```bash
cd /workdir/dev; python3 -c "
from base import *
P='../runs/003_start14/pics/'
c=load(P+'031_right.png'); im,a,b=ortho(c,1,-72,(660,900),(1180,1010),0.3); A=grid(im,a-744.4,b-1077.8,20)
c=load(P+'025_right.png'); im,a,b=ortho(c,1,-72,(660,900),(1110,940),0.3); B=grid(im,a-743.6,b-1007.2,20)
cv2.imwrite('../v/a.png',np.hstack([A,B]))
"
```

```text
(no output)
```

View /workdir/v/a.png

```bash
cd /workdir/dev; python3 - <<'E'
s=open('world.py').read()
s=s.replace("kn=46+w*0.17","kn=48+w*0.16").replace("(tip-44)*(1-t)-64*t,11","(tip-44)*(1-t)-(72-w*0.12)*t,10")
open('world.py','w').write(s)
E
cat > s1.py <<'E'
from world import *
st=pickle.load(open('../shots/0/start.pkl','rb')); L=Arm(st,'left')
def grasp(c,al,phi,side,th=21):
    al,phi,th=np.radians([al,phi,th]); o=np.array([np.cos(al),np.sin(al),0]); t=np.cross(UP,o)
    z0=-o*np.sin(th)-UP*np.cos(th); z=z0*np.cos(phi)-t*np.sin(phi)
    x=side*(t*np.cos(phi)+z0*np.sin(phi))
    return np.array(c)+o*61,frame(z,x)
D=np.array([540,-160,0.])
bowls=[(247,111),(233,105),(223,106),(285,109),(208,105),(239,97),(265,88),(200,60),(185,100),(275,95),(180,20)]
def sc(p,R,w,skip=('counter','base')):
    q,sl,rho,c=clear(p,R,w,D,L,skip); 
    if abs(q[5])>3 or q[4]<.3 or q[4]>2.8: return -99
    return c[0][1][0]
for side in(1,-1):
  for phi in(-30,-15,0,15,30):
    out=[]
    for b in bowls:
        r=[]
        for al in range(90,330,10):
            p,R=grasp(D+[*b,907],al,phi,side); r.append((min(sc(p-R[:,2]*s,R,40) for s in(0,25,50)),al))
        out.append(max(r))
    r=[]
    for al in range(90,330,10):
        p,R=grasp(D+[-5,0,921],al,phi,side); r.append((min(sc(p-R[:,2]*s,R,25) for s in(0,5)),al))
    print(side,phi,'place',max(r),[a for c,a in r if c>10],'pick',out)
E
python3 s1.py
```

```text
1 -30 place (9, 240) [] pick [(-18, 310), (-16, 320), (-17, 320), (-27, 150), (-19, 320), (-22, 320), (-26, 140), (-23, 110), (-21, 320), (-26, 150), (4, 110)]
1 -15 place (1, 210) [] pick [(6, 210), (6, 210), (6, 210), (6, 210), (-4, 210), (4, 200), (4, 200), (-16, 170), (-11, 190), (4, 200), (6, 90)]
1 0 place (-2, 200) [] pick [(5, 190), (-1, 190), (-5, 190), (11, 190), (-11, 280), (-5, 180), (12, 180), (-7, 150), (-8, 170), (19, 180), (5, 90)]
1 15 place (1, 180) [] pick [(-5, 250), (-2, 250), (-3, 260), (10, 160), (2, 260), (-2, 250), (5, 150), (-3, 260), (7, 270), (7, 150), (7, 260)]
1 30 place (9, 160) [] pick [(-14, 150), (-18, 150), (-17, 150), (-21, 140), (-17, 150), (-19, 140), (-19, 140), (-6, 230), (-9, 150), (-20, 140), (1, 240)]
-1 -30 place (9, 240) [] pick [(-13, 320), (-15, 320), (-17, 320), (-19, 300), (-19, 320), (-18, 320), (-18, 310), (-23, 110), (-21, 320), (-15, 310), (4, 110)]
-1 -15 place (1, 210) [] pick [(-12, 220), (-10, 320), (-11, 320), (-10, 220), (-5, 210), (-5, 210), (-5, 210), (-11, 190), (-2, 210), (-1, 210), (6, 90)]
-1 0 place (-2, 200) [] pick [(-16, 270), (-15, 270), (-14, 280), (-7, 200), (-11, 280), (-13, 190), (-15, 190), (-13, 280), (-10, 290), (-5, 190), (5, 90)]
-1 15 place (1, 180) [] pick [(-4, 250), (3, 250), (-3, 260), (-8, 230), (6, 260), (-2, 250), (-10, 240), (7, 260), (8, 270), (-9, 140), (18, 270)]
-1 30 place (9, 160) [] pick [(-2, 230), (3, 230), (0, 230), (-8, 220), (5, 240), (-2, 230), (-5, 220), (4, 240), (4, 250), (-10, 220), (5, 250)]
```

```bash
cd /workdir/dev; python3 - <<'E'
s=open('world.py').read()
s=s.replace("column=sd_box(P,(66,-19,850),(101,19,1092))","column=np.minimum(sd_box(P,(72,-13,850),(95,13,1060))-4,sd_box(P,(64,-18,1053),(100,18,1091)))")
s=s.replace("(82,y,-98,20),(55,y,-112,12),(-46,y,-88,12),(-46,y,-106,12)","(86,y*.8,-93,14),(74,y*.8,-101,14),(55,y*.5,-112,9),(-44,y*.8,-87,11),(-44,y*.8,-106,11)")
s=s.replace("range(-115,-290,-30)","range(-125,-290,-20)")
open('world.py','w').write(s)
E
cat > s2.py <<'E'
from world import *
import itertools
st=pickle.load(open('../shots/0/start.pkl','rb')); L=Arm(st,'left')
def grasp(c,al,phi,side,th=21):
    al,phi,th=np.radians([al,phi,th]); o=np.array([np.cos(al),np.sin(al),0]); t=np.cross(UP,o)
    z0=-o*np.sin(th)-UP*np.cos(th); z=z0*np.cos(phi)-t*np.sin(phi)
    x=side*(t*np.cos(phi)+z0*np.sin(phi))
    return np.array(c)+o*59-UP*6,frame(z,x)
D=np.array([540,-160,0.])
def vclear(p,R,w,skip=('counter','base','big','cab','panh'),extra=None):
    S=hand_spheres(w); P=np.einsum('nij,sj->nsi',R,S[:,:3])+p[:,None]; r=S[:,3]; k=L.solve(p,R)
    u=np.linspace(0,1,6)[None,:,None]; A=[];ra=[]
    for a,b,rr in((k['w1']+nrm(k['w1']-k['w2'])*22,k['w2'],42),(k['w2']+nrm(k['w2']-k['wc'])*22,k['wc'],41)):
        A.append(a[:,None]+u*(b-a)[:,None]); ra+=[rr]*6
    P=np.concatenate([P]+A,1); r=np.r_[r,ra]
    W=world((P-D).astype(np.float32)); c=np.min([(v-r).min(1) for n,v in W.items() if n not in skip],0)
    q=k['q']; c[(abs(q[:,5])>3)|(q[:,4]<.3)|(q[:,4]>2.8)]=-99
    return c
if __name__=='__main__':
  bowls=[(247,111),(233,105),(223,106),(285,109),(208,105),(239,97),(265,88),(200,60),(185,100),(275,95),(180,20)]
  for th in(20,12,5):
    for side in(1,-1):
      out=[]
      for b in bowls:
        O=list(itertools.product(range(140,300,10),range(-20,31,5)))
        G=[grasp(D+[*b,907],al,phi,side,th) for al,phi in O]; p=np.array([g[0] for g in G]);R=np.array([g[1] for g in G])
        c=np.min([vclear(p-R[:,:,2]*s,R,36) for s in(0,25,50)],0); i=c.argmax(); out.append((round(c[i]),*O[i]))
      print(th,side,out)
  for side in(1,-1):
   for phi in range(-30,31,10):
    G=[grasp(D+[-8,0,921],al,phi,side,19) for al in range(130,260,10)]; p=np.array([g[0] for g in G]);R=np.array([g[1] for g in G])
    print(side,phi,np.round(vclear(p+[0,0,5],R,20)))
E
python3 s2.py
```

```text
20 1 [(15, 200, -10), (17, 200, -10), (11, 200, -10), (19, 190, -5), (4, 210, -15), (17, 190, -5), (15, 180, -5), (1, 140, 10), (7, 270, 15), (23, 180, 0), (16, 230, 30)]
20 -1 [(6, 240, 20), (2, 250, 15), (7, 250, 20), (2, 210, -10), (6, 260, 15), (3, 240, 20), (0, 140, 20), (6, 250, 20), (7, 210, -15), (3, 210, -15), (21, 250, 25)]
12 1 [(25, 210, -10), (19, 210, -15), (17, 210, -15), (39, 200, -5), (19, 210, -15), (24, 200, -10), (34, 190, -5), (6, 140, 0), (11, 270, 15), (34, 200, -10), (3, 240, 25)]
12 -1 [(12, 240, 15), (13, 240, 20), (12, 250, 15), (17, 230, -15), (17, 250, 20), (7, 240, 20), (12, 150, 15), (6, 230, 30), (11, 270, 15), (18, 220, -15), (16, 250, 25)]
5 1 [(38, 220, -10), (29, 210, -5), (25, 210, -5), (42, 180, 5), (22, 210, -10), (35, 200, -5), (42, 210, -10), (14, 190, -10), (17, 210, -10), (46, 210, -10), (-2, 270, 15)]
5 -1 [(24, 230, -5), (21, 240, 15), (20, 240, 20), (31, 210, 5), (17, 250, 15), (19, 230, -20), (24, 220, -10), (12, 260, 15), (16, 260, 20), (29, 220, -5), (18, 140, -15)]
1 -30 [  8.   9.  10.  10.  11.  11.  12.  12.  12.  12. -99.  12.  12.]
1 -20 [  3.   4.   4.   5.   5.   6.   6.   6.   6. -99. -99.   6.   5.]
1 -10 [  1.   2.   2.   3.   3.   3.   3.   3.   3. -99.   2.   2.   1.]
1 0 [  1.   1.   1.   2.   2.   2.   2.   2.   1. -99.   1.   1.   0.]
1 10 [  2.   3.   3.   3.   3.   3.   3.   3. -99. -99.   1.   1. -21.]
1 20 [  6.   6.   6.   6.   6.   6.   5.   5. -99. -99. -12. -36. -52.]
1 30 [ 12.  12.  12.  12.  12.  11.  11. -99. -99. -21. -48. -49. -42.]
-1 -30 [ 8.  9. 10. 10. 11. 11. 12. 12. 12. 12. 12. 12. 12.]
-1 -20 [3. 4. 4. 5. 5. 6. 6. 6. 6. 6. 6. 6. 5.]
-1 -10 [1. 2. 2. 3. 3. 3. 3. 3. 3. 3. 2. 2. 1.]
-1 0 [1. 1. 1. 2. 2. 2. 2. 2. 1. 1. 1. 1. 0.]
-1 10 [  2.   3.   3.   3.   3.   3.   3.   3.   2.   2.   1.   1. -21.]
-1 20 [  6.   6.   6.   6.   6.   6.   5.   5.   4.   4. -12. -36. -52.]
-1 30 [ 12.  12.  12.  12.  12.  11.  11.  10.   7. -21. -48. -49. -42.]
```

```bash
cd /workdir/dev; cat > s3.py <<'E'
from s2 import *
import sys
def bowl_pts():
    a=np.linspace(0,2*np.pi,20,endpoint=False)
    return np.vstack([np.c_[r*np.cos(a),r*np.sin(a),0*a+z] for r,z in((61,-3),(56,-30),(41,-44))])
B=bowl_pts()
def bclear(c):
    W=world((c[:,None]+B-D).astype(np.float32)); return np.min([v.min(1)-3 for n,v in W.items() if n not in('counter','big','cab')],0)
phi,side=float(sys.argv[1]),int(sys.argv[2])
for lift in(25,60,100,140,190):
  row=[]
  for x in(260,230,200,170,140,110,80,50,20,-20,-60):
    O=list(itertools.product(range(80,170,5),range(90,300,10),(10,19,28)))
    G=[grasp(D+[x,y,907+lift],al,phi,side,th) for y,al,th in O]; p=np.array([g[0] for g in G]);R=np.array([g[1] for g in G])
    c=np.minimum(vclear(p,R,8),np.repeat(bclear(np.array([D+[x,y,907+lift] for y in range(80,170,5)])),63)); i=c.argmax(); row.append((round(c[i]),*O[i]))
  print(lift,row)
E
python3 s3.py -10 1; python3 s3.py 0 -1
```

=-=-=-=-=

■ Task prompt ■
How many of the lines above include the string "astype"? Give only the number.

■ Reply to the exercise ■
2